Wisdom Quarterly edit of Kinnar
In the culture of South Asia, hijras (in Islam a word related to flight and migration, Hindi: हिजड़ा, chakka in Kannada, khusra in Punjabi, kojja in Telugu are physiological males who have feminine gender identity, women's clothing, and adopt other feminine gender roles.

Hijras have a long recorded history in the Indian subcontinent, which was formerly Buddhist and now has a massive Muslim population (of over 100 million) from the Mughal Empire period onwards. This history features a number of well-known roles within subcontinental cultures, part gender-liminal, part spiritual, and part survival.

In South Asia, many hijras live in well-defined, organized, all-hijra communities, led by a guru or chief.[1][2] These communities have sustained themselves over generations by "adopting" young boys who are rejected by or who flee their family of origin (due to molestation, abuse, or rejection).[3] Many work as prostitutes for survival.[4]

The word hijra is Urdu, derived from the Arabic root hjr, has the sense of flying away, migrating, or "leaving one's tribe"[5]. It has been borrowed into Hindi, the dominant language of India.

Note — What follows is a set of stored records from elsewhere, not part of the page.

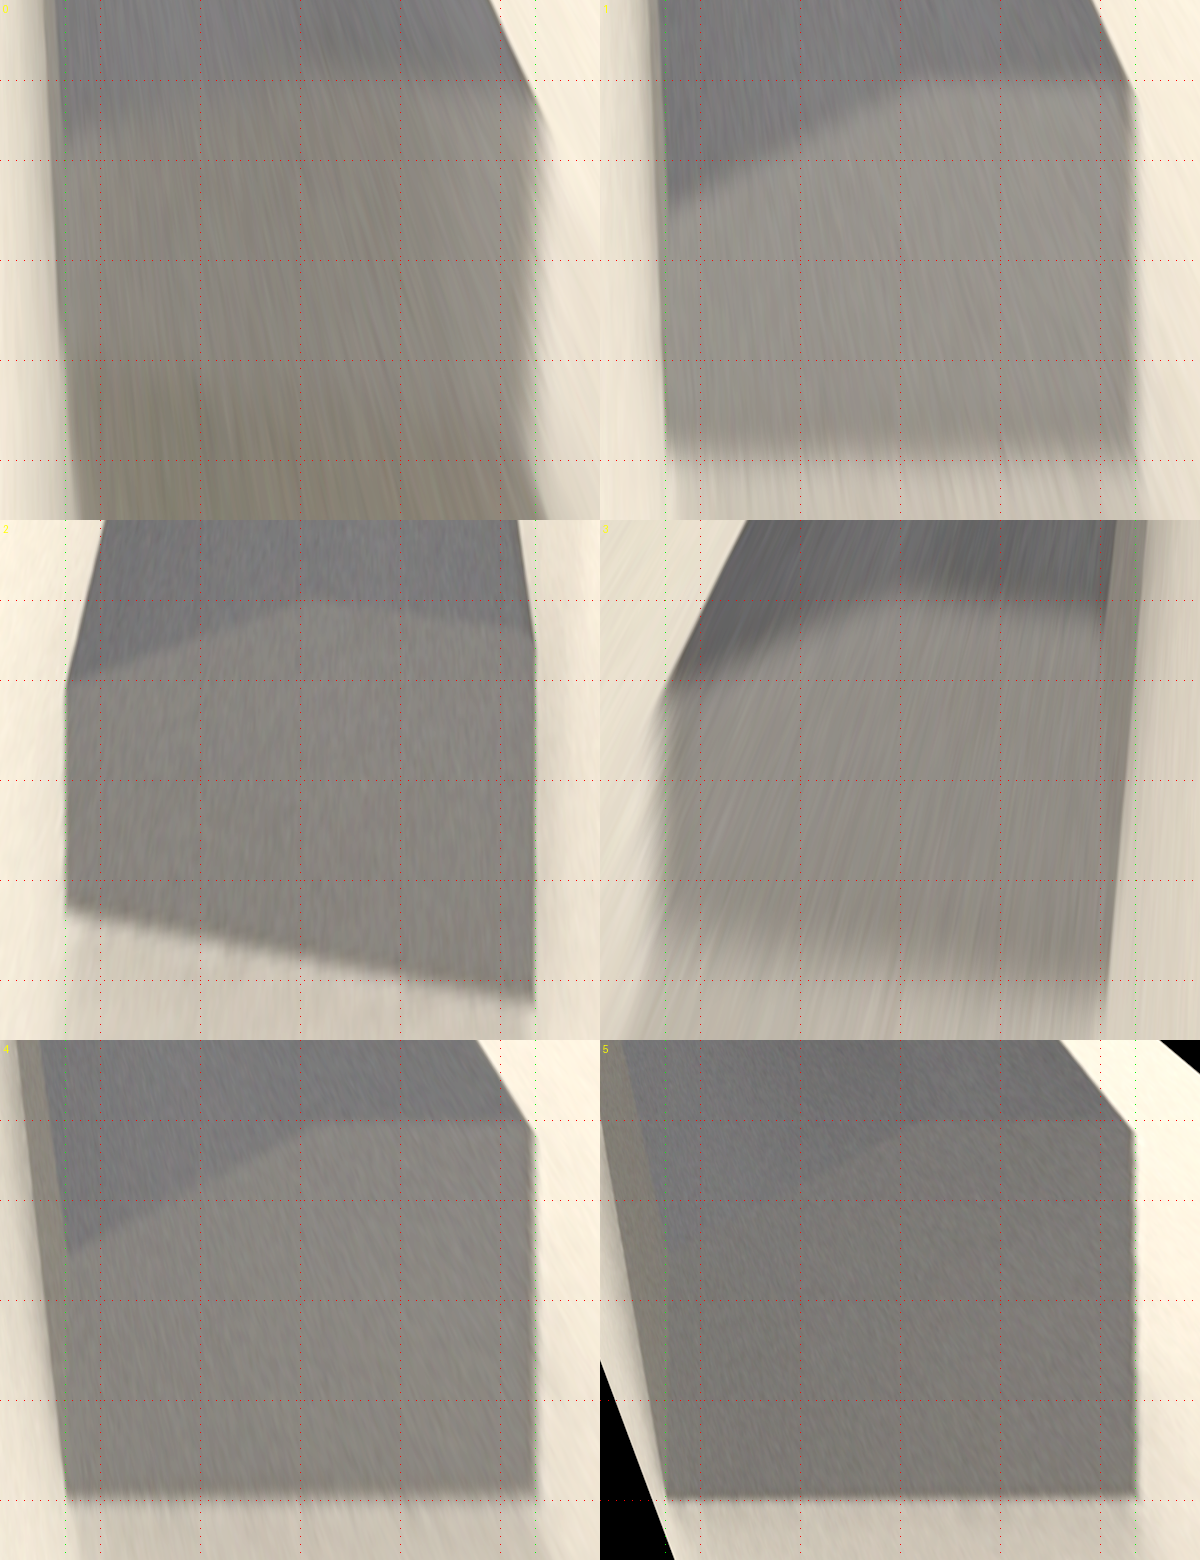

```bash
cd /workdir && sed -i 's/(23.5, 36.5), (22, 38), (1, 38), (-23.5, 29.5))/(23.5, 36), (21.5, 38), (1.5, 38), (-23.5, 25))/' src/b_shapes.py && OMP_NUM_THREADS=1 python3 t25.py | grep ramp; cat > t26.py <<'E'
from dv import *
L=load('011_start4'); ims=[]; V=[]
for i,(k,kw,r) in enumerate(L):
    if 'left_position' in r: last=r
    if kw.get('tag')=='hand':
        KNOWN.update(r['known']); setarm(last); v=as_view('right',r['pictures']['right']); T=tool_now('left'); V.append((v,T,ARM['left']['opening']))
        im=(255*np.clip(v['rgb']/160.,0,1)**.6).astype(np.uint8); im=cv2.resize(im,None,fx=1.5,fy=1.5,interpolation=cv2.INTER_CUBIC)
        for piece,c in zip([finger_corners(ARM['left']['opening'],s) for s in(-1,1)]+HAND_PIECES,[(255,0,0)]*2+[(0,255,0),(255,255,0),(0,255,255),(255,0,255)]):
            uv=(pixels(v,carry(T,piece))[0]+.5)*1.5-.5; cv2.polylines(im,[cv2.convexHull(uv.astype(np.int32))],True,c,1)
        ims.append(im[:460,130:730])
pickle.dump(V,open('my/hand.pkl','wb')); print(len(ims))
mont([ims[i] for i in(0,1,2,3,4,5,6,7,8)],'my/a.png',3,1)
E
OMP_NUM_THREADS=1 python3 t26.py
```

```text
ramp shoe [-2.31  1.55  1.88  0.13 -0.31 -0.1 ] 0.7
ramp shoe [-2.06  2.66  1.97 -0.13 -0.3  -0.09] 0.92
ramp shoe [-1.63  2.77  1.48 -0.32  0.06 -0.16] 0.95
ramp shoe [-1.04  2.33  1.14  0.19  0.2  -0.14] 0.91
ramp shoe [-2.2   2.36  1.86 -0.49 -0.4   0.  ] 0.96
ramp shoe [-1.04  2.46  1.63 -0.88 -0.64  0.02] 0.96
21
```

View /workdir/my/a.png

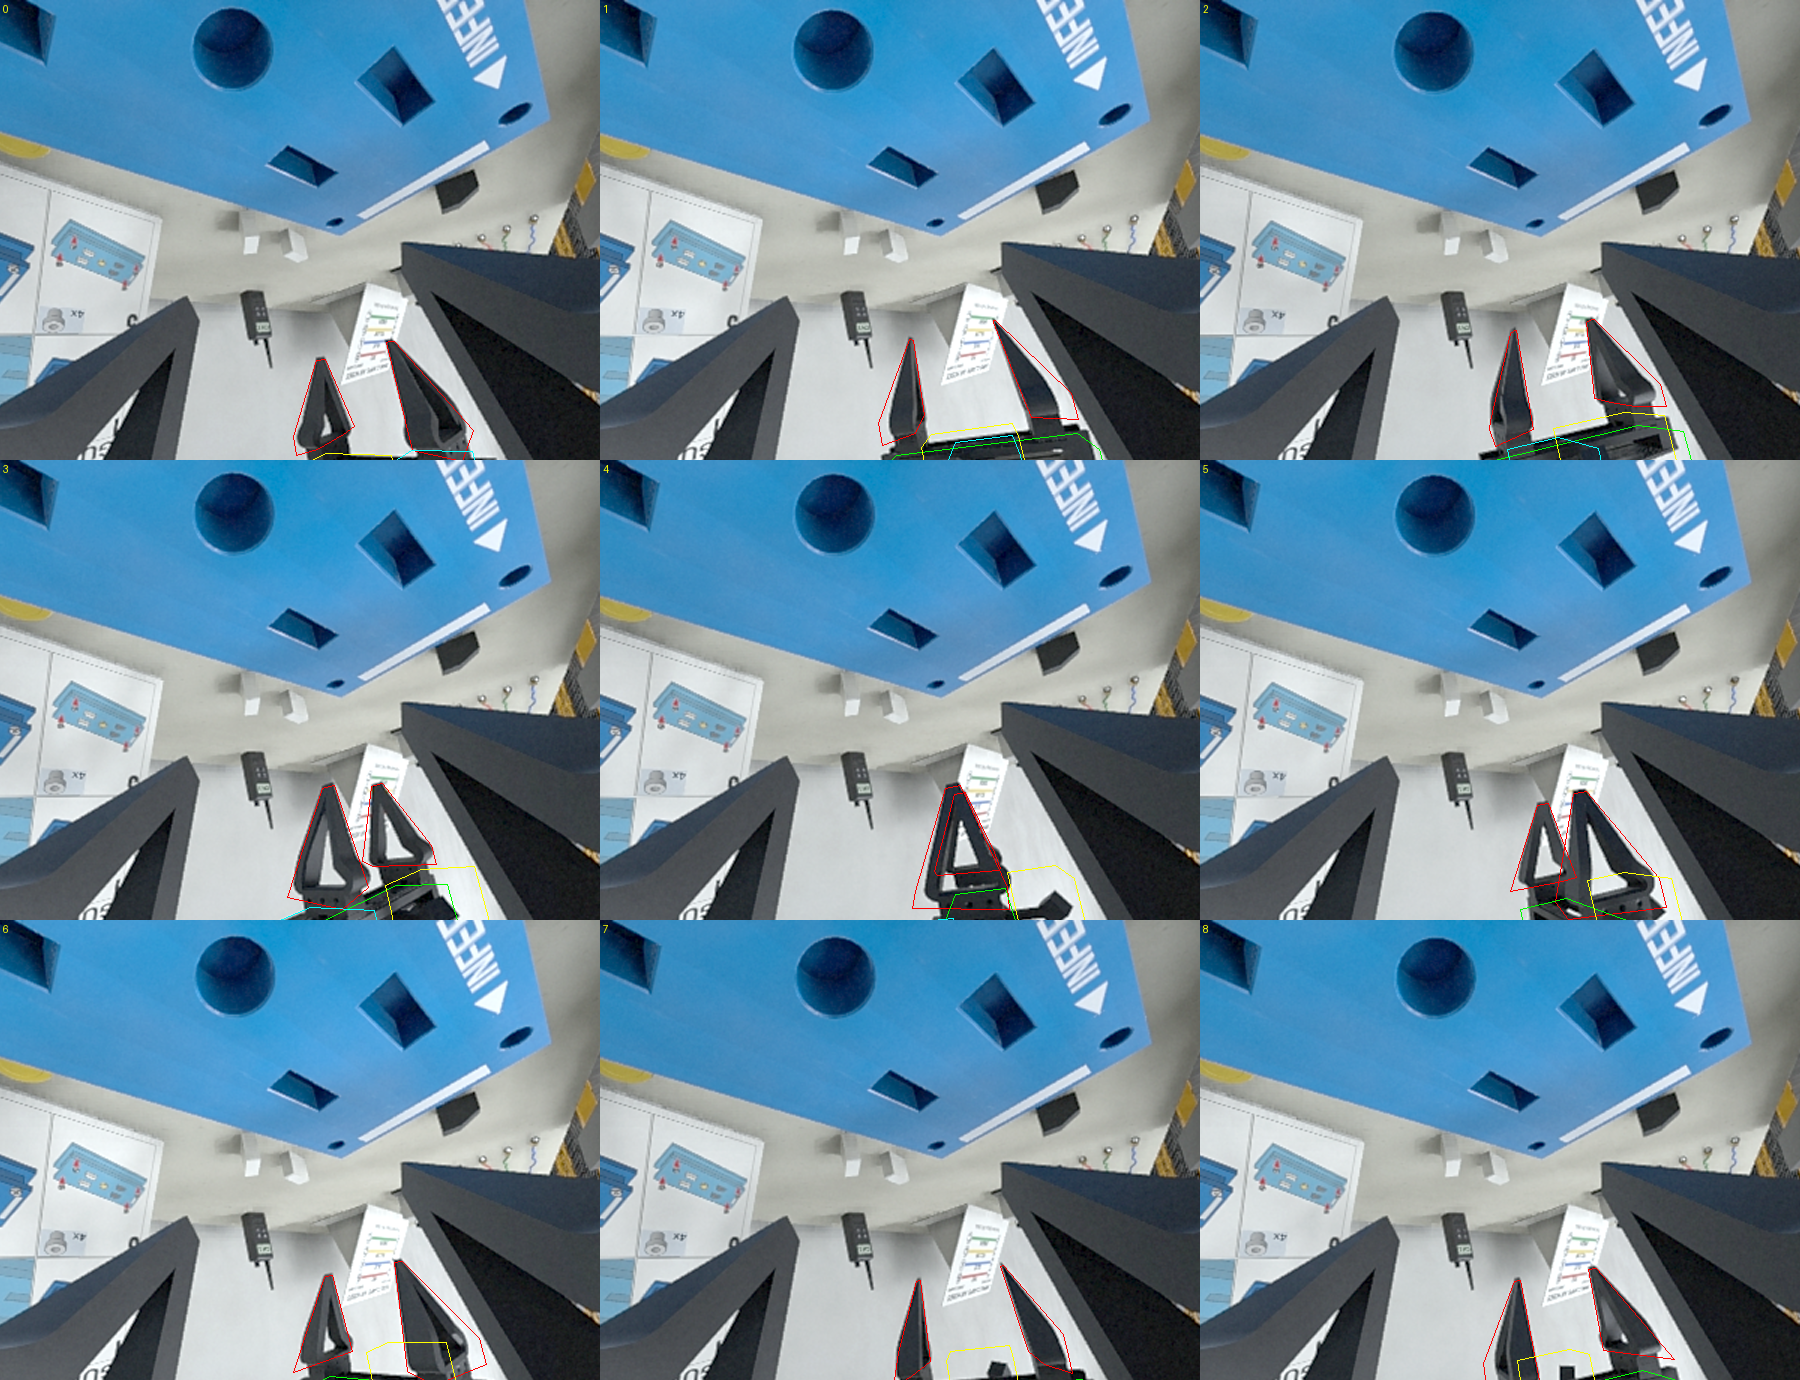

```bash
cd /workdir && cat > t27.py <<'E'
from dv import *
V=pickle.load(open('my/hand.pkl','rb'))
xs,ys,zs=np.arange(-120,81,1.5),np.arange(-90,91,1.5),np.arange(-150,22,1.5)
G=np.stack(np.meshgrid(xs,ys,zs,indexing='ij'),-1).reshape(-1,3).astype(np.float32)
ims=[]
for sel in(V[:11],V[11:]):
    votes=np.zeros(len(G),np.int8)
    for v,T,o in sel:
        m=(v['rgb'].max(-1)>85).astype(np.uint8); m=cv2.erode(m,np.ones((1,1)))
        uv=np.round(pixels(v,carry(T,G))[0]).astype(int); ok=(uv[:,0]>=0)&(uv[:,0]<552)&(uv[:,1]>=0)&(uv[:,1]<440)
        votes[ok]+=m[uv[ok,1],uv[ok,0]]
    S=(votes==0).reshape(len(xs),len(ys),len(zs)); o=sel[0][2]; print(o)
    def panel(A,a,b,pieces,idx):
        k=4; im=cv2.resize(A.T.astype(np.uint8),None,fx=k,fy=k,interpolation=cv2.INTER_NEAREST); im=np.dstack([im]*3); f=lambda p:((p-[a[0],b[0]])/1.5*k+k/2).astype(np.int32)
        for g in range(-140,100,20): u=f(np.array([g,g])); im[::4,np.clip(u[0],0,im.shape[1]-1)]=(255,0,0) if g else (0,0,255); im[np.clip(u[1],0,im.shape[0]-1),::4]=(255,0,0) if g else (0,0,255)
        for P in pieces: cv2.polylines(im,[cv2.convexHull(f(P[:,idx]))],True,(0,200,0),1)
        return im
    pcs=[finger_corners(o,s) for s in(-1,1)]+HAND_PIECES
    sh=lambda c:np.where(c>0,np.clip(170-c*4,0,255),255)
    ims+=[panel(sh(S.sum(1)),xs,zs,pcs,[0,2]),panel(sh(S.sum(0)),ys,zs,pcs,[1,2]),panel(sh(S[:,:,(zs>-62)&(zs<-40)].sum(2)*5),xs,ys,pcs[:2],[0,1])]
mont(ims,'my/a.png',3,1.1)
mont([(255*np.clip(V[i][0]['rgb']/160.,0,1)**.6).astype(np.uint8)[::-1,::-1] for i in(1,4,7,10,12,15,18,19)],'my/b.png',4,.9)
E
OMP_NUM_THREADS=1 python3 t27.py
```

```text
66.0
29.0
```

The Indian usage has traditionally been translated into English as "eunuch" or "hermaphrodite," where "the irregularity of the male genitalia is central to the definition."[6] However, in general hijras are born with typically male physiology, only a few having been born with male intersex variations.[7]

Historically, ceremonial initiation into the hijra community is rumored to have involved removal of a boy's penis, testicles, and scrotum, without anesthetic, at or around puberty. However, according to the Mumbai (Bombay) health organization The Humsafar Trust, only eight percent of hijra visiting their clinic are nirwaan (castrated).

Since the late 20th century, some hijra activists and Western non-government organizations (NGOs) have been lobbying for official recognition of the hijra as a kind of "third sex" or "third gender," which is neither man nor woman.[8]